We have looked at a number of brilliant depictions of this fable in the past, and to that list we must add that of Franz Anton Maulbertsch (1724-1796), currently in the Museum of Fine Arts, Budapest, Hungary.

Looking at Maulbertsch’s work, one marvels at his ability to tell a story vertically.  For much of his work, the story sweeps up and down, rather than across.  Maulbertsch packs a great deal of drama in this picture, mostly communicated through composition and coloration.  Indeed, though Maulbertsch was a capable painter, his true genius lie in color and composition.  Weaknesses in drawing and painting are more than compensated for by his use of both to drive the narrative.  He has an artistic point of view – something that some more technically skilled painters lack, leaving their work sterile or unmoving.

The painting swoops from lower left (the angel’s wings and Isaac’s wonderfully lit legs), though the body of the boy and leading up to Abraham’s face, the light reflected on his helmet, and his upraised knife.  In that bottom to top arc, we have the entire story of the near sacrifice, told with impressive narrative thrust and significant drama.

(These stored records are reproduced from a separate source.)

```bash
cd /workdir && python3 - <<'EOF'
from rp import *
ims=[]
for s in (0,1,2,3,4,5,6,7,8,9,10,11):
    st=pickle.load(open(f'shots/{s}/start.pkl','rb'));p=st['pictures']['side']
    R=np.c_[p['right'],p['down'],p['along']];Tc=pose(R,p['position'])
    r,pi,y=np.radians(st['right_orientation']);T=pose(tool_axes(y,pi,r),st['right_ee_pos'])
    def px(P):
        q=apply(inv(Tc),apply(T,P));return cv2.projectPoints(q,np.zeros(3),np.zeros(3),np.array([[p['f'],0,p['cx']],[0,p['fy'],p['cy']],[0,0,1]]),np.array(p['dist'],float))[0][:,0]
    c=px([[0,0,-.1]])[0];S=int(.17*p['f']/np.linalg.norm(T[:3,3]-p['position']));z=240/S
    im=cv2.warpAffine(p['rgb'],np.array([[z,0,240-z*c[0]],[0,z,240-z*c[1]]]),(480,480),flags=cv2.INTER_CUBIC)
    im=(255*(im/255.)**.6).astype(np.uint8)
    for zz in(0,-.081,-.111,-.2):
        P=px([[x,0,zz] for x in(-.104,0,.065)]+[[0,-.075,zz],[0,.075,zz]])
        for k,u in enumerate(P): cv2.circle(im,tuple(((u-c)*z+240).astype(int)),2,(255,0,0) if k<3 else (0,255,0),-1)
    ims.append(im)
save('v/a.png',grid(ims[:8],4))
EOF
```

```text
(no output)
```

No one would accuse Maulbertsch of delicacy when rendering the human face; indeed, many of his faces are indistinct or only adequately drawn.  Look, however, at Abraham’s face, which is very striking indeed.  Shown only in half light, this is the look of religious mania at its worst – the satisfaction evident on his face is consistent with people who have gone blood simple, and relish the act of murder.

Another reading is, of course, that Abraham’s face is lustful.  Time and again in depictions of Abraham and Isaac from artists as diverse as Caravaggio, Rembrandt and Titian, we have seen something in the myth that seems to inspire dark contemplations of parental abuse, sexual and otherwise.  All of these painters have fetishized Isaac to some degree, and Maulbertsch is no different.  Note the radiant, heavenly light specifically highlighting his muscular legs and flat stomach, focusing its spotlight on his private parts.  Discreetly covered by the torn fragments of his robe, there is no mistaking that the focal point of the painting is Isaac’s groin. Indeed, if the eye flows up in a straight line, Abraham’s knife is directly over Isaac’s genitals.

Though rendered without “fussiness” or fine detail, Maulbertsch’s take on the Abraham/Isaac myth has an almost Mannerist monumentality and epic feel.  It is not my favorite painting of the myth, but it may be one of the most idiosyncratic.